Investigation of intravenous delivery of nanoliposomal topotecan for activity against orthotopic glioblastoma xenografts

Laura P. Serwer, Charles O. Noble, Karine Michaud, Daryl C. Drummond, Dmitri B. Kirpotin, Tomoko Ozawa, Michael D. Prados, John W. Park, C. David James*

*Corresponding author for this work

Research output: Contribution to journalArticlepeer-review

22 Scopus citations

Abstract

Achieving effective treatment outcomes for patients with glioblastoma (GBM) has been impeded by many obstacles, including the pharmacokinetic limitations of antitumor agents, such as topotecan (TPT).

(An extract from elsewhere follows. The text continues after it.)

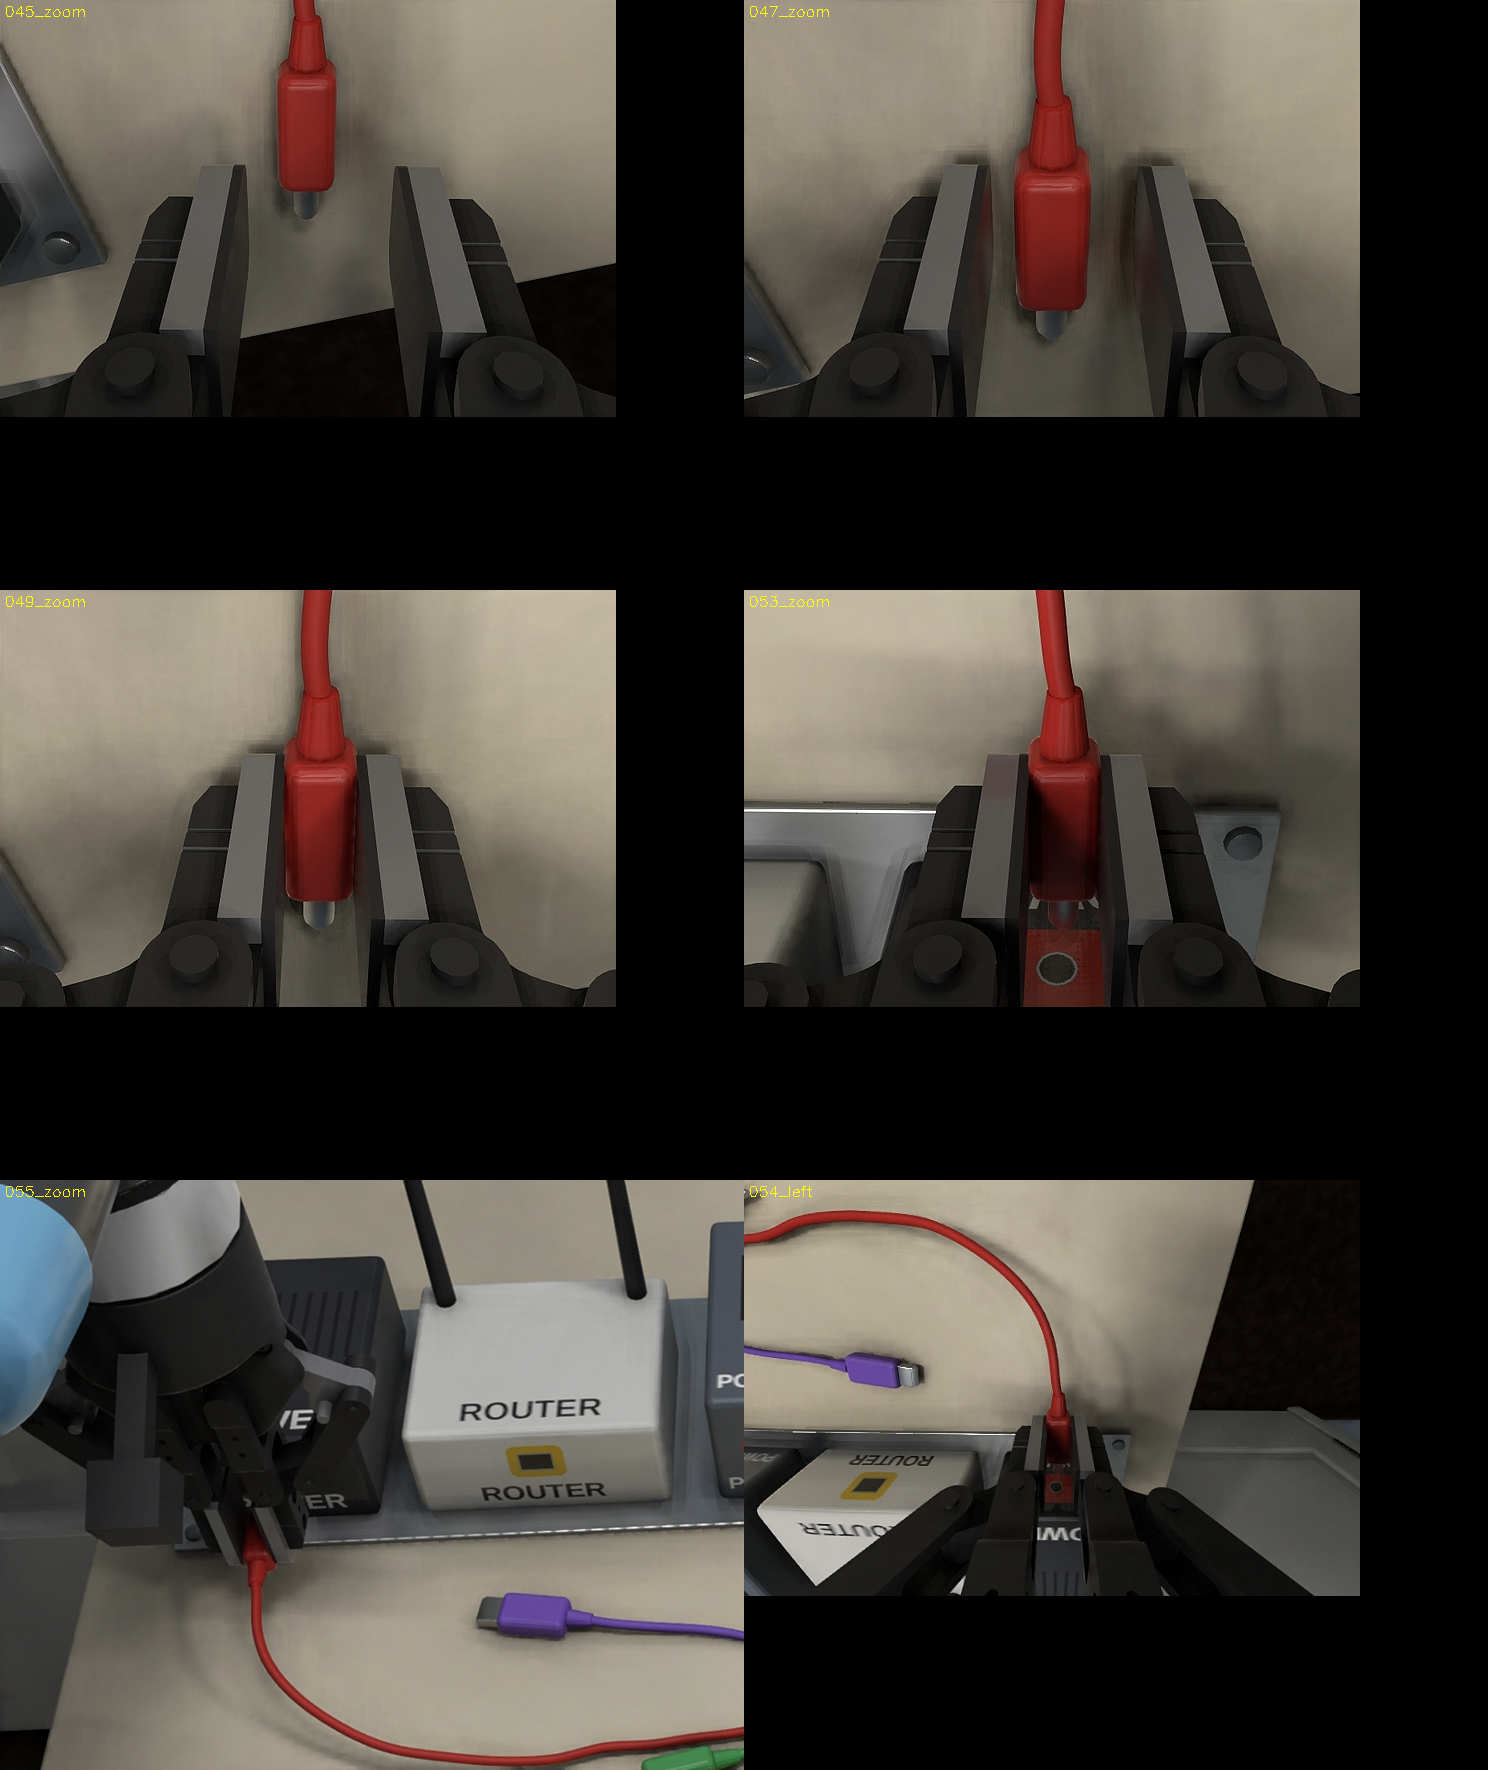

Here, we demonstrate that intravenous administration of a novel nanoliposomal formulation of TPT (nLS-TPT) extends the survival of mice with intracranial GBM xenografts, relative to administration of free TPT, because of improved biodistribution and pharmacokinetics of the liposome-formulated drug. In 3 distinct orthotopic GBM models, 3 weeks of biweekly intravenous therapy with nLS-TPT was sufficient to delay tumor growth and significantly extend animal survival, compared with treatment with free TPT (P ≤ .03 for each tumor tested). Analysis of intracranial tumors showed increased activation of cleaved caspase-3 and increased NA fragmentation, both indicators of apoptotic response to treatment with nLS-TPT. These results demonstrate that intravenous delivery of nLS-TPT is a promising strategy in the treatment of GBM and support clinical investigation of this therapeutic approach.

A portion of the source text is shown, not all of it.